The cast is largely drawn from the original television series, with William Shatner returning as Admiral James T. Kirk, Leonard Nimoy as Mr. Spock, and DeForest Kelley as Dr. Leonard McCoy. Ricardo Montalban reprises his role as Khan, a performance that had made an impression in the original episode and which he returned to with considerable gusto. Montalban was, by 1982, widely recognised from his long-running television work, and he brings a physical and vocal presence to the role that the production clearly leans on heavily. James Doohan, Nichelle Nichols, George Takei and Walter Koenig all return in supporting capacities, giving the film a sense of reunion that its core audience would have found warmly satisfying. Whether that same warmth translates to a viewer without that pre-existing bond is, of course, quite another question, and it is exactly the kind of question that separates a film's reputation from its actual experience on a fresh watch. It is worth considering, too, how other big action and adventure pictures hold up when stripped of their nostalgic aura, something the reviews of Transformers (2007) and Mad Max: Fury Road (2015) on this site touch on in their own ways.

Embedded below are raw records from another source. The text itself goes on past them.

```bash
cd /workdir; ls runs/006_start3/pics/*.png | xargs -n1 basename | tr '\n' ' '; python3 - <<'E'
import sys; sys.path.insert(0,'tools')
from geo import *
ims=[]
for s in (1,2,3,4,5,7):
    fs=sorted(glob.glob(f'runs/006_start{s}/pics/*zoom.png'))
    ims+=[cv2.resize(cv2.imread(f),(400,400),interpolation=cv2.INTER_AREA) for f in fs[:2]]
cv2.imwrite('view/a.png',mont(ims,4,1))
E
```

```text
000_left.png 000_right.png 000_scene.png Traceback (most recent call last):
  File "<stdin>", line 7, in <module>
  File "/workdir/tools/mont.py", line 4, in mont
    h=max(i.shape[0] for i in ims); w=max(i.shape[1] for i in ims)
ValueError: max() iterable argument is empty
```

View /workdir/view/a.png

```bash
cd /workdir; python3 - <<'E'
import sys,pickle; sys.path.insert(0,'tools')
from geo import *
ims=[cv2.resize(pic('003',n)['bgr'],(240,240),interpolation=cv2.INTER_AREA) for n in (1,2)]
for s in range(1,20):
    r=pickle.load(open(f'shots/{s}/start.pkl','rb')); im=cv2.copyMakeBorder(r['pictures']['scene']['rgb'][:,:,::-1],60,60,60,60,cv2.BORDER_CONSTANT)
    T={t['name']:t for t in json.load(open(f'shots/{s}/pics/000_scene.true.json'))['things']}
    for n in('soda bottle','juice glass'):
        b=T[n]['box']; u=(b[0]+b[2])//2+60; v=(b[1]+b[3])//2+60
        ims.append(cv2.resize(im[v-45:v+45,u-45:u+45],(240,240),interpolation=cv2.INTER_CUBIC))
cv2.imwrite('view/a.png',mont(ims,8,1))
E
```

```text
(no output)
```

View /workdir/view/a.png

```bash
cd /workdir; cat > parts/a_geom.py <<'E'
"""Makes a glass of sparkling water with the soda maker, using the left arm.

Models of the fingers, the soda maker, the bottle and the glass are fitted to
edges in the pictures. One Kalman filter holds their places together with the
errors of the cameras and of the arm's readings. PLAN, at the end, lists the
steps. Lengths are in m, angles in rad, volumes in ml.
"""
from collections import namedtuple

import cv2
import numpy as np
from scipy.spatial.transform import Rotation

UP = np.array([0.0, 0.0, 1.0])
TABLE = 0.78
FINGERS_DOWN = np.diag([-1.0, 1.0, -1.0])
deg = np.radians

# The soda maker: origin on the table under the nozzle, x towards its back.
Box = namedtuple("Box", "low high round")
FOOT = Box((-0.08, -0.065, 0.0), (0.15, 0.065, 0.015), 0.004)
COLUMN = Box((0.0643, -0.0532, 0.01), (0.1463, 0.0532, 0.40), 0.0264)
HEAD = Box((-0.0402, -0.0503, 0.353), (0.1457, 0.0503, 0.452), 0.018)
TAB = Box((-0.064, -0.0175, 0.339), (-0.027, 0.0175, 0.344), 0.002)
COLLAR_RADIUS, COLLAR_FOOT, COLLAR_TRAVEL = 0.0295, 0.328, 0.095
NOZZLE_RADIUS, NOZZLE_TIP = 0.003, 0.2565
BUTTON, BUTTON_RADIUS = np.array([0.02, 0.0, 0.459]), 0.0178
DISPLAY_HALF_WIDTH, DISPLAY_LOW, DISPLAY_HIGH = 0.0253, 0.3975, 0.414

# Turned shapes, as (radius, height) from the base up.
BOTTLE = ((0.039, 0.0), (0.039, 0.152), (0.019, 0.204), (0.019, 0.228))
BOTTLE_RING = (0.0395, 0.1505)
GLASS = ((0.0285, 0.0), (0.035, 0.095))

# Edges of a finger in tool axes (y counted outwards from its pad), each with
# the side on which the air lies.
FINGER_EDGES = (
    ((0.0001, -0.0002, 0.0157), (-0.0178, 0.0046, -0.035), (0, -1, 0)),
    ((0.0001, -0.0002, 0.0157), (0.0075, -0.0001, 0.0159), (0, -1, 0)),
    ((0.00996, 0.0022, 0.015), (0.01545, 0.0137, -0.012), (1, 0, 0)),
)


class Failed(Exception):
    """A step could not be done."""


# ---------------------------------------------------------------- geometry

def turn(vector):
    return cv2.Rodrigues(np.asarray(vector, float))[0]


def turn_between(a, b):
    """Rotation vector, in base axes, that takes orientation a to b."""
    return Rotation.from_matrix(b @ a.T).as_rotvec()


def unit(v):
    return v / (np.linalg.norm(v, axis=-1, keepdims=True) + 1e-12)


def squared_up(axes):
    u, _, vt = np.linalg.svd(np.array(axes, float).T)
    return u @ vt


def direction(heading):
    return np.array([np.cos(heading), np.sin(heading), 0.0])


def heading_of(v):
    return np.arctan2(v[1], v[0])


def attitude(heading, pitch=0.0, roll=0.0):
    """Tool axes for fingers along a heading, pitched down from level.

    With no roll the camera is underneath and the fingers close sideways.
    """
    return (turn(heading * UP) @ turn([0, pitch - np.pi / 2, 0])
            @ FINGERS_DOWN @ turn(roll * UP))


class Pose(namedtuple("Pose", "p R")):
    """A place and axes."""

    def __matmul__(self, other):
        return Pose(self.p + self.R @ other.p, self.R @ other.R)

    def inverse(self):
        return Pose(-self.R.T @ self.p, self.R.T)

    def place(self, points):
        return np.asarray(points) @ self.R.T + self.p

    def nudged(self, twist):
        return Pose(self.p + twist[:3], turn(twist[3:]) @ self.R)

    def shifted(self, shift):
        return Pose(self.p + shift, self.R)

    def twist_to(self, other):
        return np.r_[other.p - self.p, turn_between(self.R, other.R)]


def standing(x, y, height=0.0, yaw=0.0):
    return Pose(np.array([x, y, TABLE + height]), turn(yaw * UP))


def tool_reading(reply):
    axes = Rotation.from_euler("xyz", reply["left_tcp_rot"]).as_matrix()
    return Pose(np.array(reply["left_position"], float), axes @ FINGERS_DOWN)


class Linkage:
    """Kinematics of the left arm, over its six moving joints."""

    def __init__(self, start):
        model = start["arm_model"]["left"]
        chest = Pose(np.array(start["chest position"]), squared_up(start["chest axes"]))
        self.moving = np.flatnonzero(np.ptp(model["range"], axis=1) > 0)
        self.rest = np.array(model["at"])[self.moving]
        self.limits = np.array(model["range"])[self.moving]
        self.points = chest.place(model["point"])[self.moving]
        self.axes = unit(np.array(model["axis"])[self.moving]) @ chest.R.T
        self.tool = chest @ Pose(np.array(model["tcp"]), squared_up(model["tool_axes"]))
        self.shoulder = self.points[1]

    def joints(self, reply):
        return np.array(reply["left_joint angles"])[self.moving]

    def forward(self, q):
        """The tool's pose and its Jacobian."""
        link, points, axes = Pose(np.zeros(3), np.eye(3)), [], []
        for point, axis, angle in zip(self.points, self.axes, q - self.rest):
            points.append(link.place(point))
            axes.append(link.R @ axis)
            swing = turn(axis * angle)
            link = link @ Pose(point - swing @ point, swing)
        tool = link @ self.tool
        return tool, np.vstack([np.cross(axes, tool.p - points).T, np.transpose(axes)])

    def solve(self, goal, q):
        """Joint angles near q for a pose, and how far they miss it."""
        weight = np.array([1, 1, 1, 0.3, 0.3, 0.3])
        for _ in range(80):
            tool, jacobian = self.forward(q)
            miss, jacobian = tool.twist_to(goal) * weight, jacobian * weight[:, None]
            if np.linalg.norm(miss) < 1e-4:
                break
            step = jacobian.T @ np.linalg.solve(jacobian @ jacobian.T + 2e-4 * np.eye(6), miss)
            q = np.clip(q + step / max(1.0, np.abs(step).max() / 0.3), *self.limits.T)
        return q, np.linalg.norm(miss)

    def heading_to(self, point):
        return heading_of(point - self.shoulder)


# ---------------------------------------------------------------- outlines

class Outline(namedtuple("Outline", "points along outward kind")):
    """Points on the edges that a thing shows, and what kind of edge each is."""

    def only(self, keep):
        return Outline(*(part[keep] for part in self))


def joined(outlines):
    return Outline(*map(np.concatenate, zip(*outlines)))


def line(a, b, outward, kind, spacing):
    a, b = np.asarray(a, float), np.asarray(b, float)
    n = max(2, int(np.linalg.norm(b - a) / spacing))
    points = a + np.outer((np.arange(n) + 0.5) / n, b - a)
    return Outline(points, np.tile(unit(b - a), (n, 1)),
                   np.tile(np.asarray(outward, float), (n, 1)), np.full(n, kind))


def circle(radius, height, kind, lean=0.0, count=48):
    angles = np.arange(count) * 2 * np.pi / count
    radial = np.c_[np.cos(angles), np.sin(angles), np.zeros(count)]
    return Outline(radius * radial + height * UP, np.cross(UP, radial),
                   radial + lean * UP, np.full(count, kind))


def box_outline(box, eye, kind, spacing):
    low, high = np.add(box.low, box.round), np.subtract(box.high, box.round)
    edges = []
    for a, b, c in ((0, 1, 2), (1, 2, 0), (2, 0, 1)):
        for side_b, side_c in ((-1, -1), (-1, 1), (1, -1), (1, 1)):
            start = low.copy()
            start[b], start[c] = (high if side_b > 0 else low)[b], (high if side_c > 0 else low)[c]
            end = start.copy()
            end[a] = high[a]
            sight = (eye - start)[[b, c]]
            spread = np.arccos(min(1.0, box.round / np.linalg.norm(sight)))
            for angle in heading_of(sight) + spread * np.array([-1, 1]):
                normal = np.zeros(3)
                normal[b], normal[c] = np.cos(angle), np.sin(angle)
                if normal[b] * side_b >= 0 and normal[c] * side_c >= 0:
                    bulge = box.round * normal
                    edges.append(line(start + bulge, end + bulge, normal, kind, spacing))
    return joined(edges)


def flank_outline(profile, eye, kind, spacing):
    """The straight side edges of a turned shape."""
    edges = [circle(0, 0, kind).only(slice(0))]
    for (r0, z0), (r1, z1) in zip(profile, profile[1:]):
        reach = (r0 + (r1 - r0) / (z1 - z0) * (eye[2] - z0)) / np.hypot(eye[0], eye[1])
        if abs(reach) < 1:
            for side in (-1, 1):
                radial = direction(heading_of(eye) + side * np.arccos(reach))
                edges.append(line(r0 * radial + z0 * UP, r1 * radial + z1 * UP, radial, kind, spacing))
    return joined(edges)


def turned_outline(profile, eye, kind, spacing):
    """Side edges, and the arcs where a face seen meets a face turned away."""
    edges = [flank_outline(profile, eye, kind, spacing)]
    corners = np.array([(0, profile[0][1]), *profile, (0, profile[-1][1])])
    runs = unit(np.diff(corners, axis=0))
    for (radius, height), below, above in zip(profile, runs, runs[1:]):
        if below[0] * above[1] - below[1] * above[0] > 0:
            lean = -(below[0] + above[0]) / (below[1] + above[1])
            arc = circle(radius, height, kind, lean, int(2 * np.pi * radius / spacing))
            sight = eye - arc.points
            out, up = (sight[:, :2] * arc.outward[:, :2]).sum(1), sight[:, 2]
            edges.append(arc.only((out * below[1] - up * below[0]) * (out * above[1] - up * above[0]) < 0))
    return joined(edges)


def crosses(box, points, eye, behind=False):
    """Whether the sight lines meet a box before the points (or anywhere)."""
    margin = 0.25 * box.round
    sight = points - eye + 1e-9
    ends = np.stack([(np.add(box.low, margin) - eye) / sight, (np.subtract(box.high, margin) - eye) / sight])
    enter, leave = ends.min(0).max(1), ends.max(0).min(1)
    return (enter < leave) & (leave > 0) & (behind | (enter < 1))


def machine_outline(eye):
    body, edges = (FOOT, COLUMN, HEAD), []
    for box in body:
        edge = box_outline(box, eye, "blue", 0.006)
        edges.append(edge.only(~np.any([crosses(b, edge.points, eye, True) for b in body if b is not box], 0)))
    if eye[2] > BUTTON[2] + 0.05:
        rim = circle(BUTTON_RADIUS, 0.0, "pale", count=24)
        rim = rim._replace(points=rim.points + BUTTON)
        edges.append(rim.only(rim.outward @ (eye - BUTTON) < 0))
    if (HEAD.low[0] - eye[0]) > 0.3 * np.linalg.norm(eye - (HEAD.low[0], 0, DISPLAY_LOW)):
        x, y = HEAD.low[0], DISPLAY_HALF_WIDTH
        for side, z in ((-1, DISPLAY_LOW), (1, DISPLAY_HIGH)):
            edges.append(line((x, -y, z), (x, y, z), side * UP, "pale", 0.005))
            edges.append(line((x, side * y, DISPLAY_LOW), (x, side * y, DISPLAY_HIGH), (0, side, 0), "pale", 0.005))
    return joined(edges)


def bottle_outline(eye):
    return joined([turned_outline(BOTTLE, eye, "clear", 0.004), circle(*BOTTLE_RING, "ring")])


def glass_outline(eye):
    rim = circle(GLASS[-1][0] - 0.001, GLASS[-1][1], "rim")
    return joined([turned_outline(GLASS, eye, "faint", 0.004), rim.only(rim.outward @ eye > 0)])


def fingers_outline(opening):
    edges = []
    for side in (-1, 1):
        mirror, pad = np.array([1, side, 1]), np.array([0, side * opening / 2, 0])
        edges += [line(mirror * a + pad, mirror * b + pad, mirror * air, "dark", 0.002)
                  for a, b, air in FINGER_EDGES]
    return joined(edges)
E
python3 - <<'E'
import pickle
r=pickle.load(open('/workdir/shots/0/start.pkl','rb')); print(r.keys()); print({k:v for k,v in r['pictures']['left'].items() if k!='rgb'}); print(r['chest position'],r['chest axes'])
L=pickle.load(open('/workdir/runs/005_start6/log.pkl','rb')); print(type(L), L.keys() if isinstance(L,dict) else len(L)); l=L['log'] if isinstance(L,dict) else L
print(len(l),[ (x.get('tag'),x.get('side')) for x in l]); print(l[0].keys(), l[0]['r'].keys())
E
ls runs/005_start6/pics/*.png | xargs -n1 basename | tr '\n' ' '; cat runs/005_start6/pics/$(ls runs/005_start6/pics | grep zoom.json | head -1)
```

Star Trek II: The Wrath of Khan (1982) is often hailed as the best Star Trek film ever made, and if you grew up with the franchise, that praise might feel earned. But coming to it fresh, with no nostalgia or prior investment, it’s hard not to see its flaws clearly. The sets look like repurposed 1970s office corridors with a few blinking lights slapped on. The acting ranges from theatrical to outright hammy, William Shatner’s delivery alone borders on self-parody. And at around two hours, the pacing drags through long stretches of naval-style jargon and melodramatic speeches that don’t land for modern viewers. The special effects, once cutting-edge, now feel painfully dated: wobbly model ships against static starfields, matte paintings that scream “soundstage,” and space battles with all the urgency of a slow sailboat race. The script leans heavily on grandiose dialogue that’s become meme fodder for a reason, it’s unintentionally funny more than it is stirring. Without emotional context from the original series, Khan himself feels more like a shouting caricature than a credible threat. There’s clearly ambition here (a meditation on aging, sacrifice, and friendship) but it’s buried under clunky exposition and retro-futurism that hasn’t aged gracefully. What once amazed audiences in 1982 now feels like watching a well-intentioned high school play set in space. Historically significant? Absolutely. But as a standalone cinematic experience today? Dull, dated, and disappointingly amateurish.
I'll be honest, I went in hoping the reputation would hold up, and there are moments where you can just about see what the fuss is about. The ambition is real, even if the execution keeps getting in its own way. But good intentions and historical importance only carry a film so far, and sitting through it in 2024, I found myself checking the runtime more than once. Sometimes a classic is a classic because of when it arrived and who was there to receive it, and no amount of goodwill can fully paper over the cracks once those conditions are gone. It's the kind of film that rewards loyalty more than curiosity.